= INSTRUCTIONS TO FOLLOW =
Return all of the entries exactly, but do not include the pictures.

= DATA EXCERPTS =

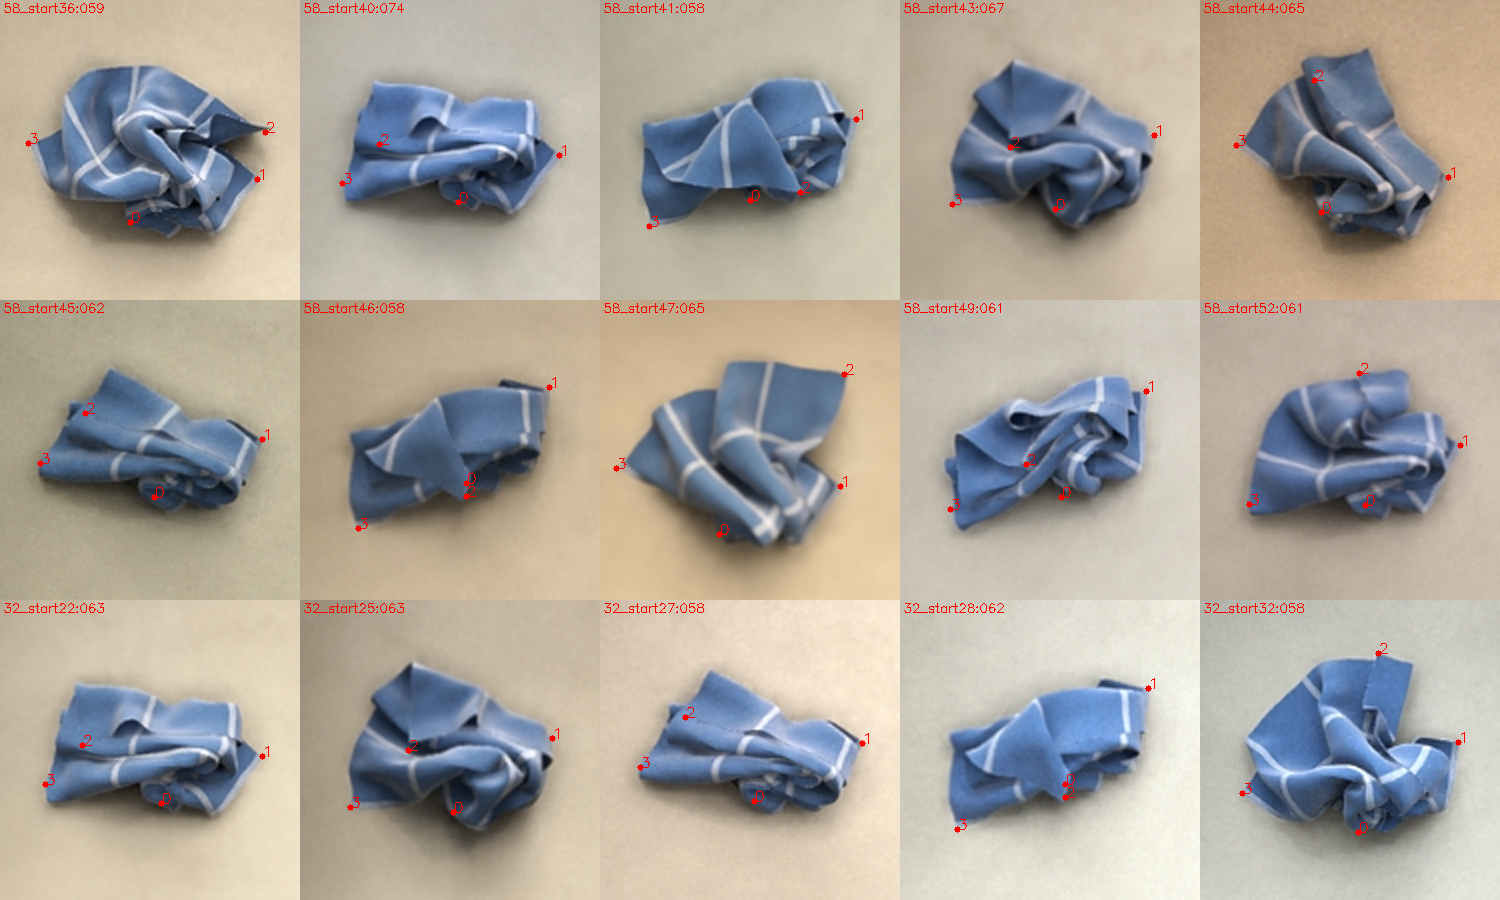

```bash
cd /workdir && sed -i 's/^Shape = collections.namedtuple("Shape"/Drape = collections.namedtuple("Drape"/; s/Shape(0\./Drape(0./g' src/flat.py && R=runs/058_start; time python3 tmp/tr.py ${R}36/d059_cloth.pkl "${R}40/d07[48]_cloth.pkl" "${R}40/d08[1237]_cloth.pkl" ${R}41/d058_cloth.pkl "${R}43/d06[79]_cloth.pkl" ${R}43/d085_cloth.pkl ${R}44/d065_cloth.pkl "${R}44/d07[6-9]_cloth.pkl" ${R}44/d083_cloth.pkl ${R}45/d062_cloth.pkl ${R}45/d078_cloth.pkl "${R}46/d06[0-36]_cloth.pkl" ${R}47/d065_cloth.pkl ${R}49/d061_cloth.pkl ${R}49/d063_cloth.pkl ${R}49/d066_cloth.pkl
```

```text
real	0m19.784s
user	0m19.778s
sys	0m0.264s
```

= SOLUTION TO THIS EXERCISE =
```bash
cd /workdir && sed -i 's/^Shape = collections.namedtuple("Shape"/Drape = collections.namedtuple("Drape"/; s/Shape(0\./Drape(0./g' src/flat.py && R=runs/058_start; time python3 tmp/tr.py ${R}36/d059_cloth.pkl "${R}40/d07[48]_cloth.pkl" "${R}40/d08[1237]_cloth.pkl" ${R}41/d058_cloth.pkl "${R}43/d06[79]_cloth.pkl" ${R}43/d085_cloth.pkl ${R}44/d065_cloth.pkl "${R}44/d07[6-9]_cloth.pkl" ${R}44/d083_cloth.pkl ${R}45/d062_cloth.pkl ${R}45/d078_cloth.pkl "${R}46/d06[0-36]_cloth.pkl" ${R}47/d065_cloth.pkl ${R}49/d061_cloth.pkl ${R}49/d063_cloth.pkl ${R}49/d066_cloth.pkl
```

```text
real	0m19.784s
user	0m19.778s
sys	0m0.264s
```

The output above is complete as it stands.